A Democrat Speaks Out on Health Reform

This is Jim Marshall (D-GA) writing at National Review Online:

The Problem:

The federal government’s current regulation of health care, encapsulated in fine print on merely 132,000 pages, is costly, clumsy, inefficient, and inequitable. Doing more of the same to achieve cost containment will be painful and disruptive to medical providers and the voting public, making serious cost containment highly unlikely. So a fair observer would conclude that the 2010 reform legislation will help millions of Americans in different ways, hurt millions of Americans in different ways, and generally lead to increased costs.

The Private Sector Answer:

High-deductible or catastrophic [plans] plus medical savings accounts the employee can tap for any purpose once the amount on deposit exceeds a specified level. These accounts should be portable and roll from year to year.

The Public Sector Answer:

In time …Medicare might introduce individual accounts owned and managed by participants, inheritable upon death and backed by catastrophic insurance.
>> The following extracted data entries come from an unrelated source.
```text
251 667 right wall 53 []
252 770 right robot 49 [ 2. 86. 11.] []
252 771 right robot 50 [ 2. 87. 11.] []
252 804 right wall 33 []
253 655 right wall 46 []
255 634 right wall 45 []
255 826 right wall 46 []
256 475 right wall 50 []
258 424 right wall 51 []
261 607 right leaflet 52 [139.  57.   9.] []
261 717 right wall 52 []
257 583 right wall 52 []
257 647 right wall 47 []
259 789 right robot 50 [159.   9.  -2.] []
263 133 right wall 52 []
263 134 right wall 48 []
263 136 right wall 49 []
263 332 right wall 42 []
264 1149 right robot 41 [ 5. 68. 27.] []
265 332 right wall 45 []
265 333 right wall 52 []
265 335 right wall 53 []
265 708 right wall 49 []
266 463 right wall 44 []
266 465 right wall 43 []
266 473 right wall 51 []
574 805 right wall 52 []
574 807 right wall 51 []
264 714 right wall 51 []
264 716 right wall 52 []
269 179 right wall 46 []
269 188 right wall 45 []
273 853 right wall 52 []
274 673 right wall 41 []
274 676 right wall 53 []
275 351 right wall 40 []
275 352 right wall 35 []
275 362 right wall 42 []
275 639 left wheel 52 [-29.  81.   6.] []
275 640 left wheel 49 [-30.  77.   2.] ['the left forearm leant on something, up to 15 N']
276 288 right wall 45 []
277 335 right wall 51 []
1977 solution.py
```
Medicaid might do something similar. Each would limit these programs to those who could competently manage their own medical affairs either directly or through a representative.

The Sine Qua Non:

Our third-party-payer dilemma was decades in the making. We mustn’t take that long to correct it. Without real health-care reform, we will continue to waste 10 percent or more of our national wealth and never find an appropriate balance between health care and other priorities. Unless we significantly reduce the role of third-party payers in health care, we will surely bury future generations of Americans in debt.

Comments (7)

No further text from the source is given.